И тотчас же заторопился словами и мотом головки, блистая очками на
пуговицы моего пиджака, одною рукою всучившись в карман пальтецо, а другой,
сжимающей книжку, рубя по груди моей; казалось мне, будто всплескался,
всплевался вдруг закипевший кофейник, с усилием намеревавшийся выкинуть
вместе с душистой кофейной струей и черную гущу; я ж - растерялся; явление
Гершензона ко мне взволновало меня; растерялся же я оттого, что он
растерялся; но, растерявшись, он покраснел; покраснев, рассердился;
рассердись, вздернул черную головку в барашковом колпачке; в лопотании
горловых, низких звуков, бьющих из рта от сердца, а может быть из
"подложечки", я долго не мог разобрать, чем же я, собственно, перед ним
провинился; и отчего так взволнован он; вероятно, он кипятился желанием
скорее пролиться струею горячего кофе, чтобы быть снятым с огня: удалиться
стремительно; горячий кофейник, закупорившись у носика гущею, не струит,
только дрожит и капает в чашку, хотя переполнен до края; после же сразу
хлынет душистым даром; так и маленькая фигурка, рубившая своей книжечкой
меня по груди, сперва заявила сознанию моему о себе только гущей
взволнованных звуков:
- "Я тут рядом... Пф... Пф... Живу... Гершензон... Так вот я и...

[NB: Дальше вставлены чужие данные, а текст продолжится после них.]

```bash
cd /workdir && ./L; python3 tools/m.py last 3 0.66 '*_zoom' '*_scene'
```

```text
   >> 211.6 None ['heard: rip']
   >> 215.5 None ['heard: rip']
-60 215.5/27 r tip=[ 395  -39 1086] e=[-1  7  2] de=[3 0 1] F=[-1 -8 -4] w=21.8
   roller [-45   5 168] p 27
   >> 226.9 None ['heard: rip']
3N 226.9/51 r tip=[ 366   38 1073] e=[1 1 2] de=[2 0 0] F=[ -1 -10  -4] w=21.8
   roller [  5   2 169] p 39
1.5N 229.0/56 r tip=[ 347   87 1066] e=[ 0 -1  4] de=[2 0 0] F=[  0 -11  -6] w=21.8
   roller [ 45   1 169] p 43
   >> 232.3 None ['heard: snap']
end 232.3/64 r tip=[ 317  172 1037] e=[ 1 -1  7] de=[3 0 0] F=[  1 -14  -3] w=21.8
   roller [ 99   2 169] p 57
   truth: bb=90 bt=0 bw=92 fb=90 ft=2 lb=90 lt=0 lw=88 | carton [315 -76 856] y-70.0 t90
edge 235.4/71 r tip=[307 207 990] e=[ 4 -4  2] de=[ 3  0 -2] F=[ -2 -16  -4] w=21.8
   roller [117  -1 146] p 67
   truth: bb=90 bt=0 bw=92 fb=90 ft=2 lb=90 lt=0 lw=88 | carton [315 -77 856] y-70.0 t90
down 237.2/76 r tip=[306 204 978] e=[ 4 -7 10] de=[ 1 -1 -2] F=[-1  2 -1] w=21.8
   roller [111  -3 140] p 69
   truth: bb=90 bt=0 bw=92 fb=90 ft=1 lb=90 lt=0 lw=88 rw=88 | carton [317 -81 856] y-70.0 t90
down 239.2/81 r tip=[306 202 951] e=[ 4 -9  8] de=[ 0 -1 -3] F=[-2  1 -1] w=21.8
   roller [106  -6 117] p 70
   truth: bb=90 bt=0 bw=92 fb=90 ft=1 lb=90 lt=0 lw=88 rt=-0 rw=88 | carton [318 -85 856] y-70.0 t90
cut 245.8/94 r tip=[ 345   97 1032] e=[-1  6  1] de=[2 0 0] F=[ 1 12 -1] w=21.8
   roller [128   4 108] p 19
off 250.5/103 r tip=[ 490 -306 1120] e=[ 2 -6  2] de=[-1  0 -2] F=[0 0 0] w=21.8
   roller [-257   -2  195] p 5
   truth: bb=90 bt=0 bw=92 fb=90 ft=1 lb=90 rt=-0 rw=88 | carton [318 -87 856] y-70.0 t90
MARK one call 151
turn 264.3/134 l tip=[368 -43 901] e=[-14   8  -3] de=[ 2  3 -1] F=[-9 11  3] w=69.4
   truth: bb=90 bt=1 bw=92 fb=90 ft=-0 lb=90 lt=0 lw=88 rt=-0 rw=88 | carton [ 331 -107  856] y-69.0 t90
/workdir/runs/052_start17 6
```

пф... пф... зашел... Редактирую "Критическое обозрение"..."
Вдруг:
- "Не написали бы вы, Борис Николаевич, мне о книге Чулкова?"234
Этою фразой он так и хлестнул в меня, как кофейник струей; лицо его
задрожало, как лучиками, морщинками; вот тебе и угрожающий! Угрожающий вид -
просто робость: он был то застенчив, то дерзок; продолжая цепляться за
пуговицы моего пиджака, привставши на цыпочки, чтоб до меня дотянуться, он
приткнулся ко мне блеском двух огромных очков, и заработали у лица моего
большие, темные, точно взбухшие губы:
- "Вы можете высказаться так, как хотите; так, как в "Весах"... Пишите
все!"
И - откинулся, смерив меня снизу вверх, сжавши толстые губы; и жаром
обдал одобряющий пых из широких ноздрей.
Тут я принялся пред ним извиняться, не понимая и сам, в чем же именно;
он же, вскипев, рассердись неизвестно на что, прокричал, отскочив от меня и
грозя мне рукой своей:
- "Делаете большое, культурное дело: разоблачаете распущенность".
Я от этого даже присел: за "большое культурное дело" от всех получал я
лишь град обвинений:
- "Да разве так пишут?"
- "Не говорите мне: Белый совсем исписался".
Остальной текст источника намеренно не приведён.